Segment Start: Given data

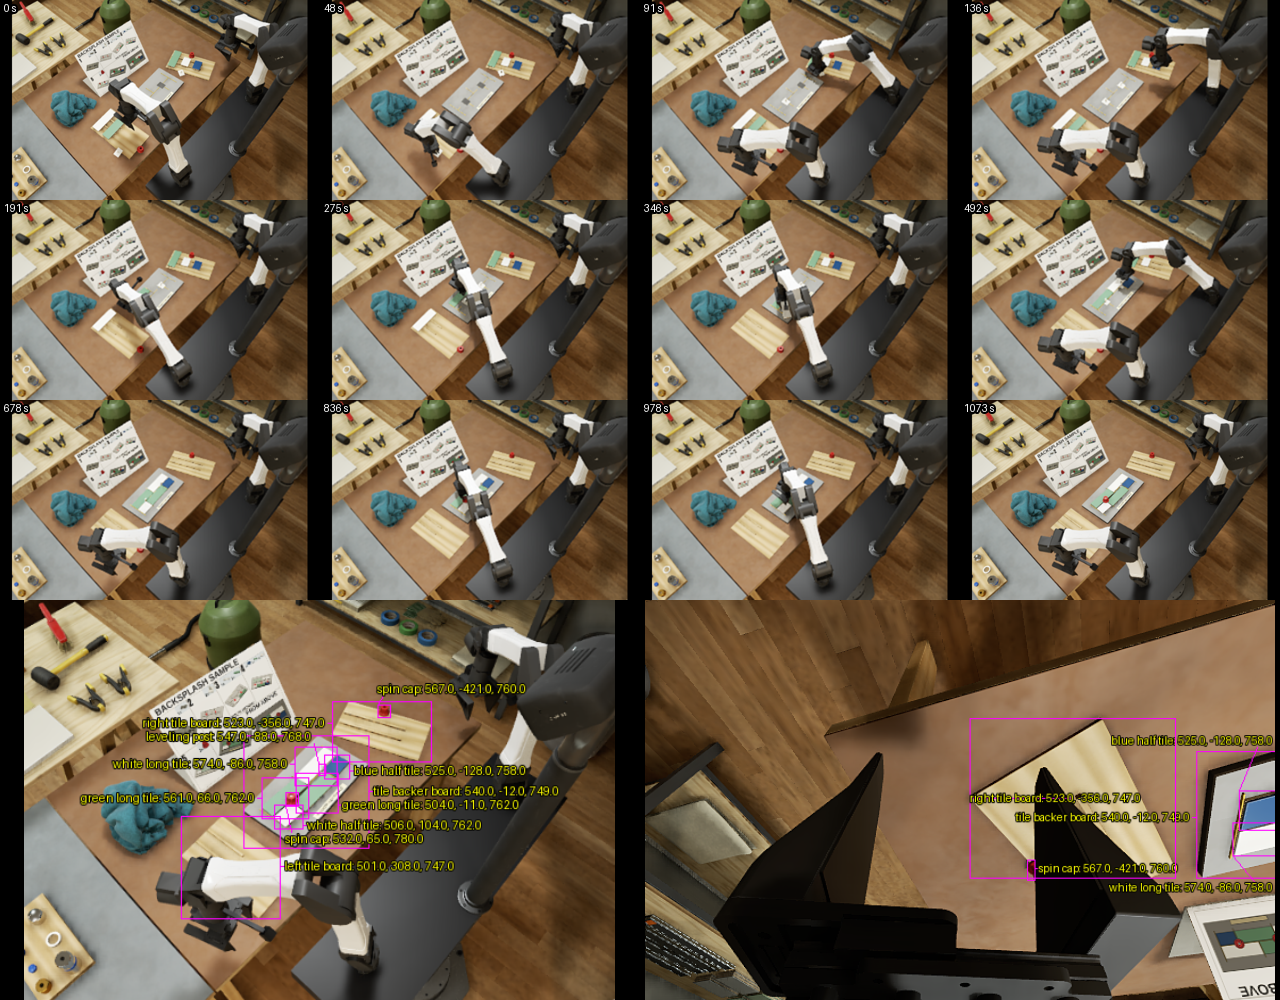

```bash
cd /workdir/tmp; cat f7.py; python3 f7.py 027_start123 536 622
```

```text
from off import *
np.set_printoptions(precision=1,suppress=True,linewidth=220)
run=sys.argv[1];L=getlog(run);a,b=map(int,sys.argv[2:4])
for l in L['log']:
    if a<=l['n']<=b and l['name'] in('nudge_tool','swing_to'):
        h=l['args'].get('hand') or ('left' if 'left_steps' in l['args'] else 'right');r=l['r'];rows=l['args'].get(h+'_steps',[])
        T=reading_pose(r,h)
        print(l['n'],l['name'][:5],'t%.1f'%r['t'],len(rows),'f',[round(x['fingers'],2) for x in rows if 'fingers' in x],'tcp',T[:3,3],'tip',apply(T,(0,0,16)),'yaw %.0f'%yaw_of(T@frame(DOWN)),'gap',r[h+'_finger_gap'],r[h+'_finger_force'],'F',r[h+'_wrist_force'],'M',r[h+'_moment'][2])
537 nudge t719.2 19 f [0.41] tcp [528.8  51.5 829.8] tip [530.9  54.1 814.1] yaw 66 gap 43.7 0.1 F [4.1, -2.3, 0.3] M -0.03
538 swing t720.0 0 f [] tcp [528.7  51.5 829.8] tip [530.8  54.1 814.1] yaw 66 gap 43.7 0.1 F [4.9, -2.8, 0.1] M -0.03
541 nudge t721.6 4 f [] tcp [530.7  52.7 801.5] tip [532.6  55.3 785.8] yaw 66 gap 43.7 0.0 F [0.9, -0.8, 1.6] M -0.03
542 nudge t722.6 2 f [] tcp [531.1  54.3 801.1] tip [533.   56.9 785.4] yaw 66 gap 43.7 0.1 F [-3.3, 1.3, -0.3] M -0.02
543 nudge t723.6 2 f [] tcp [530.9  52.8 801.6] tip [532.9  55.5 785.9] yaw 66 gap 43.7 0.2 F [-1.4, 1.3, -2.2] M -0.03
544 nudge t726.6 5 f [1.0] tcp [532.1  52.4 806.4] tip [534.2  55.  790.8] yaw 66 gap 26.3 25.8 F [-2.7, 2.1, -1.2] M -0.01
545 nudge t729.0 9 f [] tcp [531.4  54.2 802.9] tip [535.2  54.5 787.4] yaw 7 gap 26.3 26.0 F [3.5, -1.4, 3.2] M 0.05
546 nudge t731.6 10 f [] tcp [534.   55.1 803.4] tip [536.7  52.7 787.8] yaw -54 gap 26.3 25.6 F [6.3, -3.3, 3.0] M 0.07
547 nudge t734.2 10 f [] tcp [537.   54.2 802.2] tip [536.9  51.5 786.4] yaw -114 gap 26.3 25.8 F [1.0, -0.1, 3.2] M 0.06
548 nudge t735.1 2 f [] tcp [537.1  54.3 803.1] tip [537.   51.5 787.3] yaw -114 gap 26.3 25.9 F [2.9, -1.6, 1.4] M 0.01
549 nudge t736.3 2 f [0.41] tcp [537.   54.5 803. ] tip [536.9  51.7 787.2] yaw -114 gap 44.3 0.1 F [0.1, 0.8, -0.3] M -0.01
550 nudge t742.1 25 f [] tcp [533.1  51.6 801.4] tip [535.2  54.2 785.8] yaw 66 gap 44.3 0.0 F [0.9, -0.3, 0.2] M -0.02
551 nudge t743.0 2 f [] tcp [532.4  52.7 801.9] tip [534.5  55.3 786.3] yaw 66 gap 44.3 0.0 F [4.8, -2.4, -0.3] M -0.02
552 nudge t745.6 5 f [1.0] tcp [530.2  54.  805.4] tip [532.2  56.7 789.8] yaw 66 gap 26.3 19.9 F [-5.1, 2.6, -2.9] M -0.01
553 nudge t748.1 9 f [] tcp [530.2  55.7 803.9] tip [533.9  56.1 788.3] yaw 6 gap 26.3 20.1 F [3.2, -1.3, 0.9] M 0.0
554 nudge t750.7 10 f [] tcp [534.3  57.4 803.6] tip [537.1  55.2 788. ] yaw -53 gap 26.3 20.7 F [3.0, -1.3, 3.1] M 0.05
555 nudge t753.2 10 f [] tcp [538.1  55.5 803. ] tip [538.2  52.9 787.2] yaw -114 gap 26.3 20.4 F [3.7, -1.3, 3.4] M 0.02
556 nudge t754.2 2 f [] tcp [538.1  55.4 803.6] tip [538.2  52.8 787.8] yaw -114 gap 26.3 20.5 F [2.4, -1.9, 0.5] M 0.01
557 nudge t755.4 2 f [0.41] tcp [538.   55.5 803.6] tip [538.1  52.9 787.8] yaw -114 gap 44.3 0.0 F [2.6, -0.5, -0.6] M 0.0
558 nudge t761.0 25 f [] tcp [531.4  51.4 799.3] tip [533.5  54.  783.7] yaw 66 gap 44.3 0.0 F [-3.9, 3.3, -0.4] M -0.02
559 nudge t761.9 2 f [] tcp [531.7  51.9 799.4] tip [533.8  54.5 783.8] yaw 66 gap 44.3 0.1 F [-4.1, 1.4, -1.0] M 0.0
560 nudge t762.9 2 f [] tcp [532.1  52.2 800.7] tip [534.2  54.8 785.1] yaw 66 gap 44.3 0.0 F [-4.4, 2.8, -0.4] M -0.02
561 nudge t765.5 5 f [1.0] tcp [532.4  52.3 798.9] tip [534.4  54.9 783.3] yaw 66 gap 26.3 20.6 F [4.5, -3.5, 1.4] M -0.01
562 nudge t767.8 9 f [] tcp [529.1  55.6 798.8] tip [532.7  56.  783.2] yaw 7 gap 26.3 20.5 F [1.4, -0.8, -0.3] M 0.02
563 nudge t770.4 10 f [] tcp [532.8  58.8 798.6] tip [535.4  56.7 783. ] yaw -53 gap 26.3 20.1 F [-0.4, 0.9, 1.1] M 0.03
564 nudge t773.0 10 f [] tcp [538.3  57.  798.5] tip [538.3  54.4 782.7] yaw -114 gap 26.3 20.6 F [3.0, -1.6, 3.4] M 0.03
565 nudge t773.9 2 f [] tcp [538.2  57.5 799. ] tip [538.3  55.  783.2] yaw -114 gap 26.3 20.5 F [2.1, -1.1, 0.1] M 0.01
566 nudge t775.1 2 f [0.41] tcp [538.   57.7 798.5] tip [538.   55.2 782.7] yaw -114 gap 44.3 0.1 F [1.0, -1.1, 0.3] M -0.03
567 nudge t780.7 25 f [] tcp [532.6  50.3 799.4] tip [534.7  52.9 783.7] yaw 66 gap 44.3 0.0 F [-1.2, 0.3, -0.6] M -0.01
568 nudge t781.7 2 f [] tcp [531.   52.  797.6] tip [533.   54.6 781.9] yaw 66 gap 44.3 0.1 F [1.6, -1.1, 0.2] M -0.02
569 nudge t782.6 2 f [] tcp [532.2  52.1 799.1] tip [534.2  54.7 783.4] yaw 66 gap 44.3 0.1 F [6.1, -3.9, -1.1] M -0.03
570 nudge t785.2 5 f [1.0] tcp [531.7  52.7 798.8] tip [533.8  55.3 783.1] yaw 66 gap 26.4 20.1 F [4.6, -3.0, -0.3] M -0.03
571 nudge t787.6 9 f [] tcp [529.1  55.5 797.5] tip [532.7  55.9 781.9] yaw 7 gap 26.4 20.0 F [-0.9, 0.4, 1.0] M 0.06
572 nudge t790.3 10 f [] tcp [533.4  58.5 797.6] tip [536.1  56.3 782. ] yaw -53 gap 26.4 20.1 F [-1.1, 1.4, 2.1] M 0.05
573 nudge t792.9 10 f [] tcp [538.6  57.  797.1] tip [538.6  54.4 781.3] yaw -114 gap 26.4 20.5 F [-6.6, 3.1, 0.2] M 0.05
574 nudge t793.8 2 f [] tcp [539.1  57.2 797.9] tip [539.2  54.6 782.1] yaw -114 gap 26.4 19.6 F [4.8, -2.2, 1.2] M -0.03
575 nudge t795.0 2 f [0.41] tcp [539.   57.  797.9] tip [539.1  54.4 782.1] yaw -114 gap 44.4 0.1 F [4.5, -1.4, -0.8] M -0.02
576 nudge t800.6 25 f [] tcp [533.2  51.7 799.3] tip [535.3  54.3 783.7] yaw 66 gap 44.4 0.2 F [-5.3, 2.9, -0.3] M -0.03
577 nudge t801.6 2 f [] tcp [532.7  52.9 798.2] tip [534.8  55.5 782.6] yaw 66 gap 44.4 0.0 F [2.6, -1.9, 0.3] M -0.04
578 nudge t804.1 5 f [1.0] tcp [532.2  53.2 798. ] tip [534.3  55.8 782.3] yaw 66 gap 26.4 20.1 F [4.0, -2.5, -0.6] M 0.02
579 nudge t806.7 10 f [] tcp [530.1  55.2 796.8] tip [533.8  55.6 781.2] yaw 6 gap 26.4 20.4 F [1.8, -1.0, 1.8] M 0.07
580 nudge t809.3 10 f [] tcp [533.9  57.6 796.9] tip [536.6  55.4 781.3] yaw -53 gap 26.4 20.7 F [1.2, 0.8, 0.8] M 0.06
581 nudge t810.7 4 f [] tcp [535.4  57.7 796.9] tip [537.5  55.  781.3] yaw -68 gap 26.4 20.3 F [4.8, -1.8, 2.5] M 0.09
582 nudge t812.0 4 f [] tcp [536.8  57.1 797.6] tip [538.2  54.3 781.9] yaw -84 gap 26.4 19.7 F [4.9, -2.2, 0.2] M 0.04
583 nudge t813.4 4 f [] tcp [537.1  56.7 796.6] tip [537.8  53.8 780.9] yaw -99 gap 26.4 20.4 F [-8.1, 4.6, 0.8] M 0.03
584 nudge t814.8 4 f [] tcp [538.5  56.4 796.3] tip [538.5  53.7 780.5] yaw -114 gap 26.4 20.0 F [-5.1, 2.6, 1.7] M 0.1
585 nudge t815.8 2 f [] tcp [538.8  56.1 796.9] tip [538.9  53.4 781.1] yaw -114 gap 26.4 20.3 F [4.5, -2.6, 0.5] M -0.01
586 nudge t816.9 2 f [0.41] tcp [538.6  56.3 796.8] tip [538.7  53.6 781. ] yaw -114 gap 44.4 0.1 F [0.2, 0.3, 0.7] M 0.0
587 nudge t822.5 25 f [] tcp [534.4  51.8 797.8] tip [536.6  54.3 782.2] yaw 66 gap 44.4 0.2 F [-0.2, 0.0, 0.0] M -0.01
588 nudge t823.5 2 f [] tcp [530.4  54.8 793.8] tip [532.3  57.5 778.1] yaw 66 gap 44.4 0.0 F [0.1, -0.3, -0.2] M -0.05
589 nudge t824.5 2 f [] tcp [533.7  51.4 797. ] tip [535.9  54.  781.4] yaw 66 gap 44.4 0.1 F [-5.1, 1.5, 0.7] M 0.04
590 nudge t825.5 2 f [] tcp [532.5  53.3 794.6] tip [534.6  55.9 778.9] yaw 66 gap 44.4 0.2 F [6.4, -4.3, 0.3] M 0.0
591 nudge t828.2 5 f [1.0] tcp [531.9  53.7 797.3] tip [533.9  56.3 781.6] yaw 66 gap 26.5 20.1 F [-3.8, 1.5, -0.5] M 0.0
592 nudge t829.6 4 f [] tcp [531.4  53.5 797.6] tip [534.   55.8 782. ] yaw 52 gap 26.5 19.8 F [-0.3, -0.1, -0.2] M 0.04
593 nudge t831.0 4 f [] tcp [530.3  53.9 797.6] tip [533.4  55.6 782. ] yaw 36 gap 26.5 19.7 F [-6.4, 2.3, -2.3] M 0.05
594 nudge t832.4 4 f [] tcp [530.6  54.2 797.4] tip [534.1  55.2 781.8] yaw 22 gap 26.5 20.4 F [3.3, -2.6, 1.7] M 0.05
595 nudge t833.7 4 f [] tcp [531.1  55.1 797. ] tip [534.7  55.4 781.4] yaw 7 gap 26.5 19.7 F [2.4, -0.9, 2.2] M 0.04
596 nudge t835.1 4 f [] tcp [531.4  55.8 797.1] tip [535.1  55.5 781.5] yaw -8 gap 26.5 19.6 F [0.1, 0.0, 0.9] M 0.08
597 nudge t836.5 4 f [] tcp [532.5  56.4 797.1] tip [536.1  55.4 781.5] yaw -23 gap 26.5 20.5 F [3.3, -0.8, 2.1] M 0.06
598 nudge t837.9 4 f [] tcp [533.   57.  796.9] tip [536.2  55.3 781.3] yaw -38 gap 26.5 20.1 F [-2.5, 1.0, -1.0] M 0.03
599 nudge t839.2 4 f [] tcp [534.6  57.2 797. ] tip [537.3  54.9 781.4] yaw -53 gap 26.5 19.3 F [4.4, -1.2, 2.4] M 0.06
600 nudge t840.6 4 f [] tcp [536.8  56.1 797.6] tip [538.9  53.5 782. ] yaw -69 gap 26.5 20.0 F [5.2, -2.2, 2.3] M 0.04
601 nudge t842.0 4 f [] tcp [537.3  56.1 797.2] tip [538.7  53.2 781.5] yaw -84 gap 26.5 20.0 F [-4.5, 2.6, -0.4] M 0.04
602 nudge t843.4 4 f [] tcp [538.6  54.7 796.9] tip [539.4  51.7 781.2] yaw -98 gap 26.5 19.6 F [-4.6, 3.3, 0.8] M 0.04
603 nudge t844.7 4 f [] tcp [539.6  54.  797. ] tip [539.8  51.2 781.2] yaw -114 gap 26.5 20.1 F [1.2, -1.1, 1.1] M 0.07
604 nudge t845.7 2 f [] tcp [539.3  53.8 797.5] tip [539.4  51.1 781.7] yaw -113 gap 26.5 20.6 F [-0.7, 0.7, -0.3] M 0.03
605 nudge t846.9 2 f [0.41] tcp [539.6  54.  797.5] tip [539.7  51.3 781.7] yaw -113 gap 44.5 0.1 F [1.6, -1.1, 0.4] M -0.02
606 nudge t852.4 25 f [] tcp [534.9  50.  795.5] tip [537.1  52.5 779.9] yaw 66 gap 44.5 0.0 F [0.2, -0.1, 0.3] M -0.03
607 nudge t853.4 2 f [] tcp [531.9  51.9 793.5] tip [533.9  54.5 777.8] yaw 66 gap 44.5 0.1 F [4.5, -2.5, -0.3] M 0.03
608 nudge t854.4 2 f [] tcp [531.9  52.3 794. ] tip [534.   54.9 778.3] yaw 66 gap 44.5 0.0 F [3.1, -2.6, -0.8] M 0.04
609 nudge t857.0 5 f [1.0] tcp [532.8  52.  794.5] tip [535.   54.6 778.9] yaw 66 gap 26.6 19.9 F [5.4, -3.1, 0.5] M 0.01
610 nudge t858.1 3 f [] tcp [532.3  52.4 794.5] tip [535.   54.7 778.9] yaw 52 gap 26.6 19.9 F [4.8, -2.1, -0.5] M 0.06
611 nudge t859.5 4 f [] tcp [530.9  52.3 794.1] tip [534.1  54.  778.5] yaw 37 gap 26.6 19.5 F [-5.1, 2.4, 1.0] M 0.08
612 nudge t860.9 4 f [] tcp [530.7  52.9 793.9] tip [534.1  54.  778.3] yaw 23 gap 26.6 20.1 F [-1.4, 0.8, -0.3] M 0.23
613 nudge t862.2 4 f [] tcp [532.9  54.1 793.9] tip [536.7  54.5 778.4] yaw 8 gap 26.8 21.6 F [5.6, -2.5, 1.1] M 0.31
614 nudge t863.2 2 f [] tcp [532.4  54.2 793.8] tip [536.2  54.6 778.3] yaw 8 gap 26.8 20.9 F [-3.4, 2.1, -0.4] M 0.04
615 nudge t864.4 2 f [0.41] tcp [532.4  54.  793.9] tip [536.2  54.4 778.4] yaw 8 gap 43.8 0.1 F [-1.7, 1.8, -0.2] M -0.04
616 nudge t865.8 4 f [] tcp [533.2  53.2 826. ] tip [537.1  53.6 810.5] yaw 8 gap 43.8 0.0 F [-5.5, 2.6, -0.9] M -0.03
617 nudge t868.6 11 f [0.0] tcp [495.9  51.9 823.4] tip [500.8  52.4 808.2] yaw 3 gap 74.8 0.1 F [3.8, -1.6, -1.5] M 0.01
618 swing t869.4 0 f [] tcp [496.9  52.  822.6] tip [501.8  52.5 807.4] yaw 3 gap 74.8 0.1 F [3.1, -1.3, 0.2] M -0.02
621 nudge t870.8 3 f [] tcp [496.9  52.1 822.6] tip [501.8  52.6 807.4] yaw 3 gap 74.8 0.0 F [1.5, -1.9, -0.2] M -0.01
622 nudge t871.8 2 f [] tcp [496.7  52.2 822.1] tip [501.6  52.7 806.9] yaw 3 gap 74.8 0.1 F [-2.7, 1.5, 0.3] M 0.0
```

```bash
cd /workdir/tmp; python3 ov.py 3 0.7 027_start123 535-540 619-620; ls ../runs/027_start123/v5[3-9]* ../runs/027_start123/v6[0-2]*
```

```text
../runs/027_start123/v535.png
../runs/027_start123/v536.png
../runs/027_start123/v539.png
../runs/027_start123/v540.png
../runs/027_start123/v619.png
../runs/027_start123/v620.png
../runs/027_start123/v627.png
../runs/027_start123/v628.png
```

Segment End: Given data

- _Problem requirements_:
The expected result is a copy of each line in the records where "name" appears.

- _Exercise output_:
    if a<=l['n']<=b and l['name'] in('nudge_tool','swing_to'):
        print(l['n'],l['name'][:5],'t%.1f'%r['t'],len(rows),'f',[round(x['fingers'],2) for x in rows if 'fingers' in x],'tcp',T[:3,3],'tip',apply(T,(0,0,16)),'yaw %.0f'%yaw_of(T@frame(DOWN)),'gap',r[h+'_finger_gap'],r[h+'_finger_force'],'F',r[h+'_wrist_force'],'M',r[h+'_moment'][2])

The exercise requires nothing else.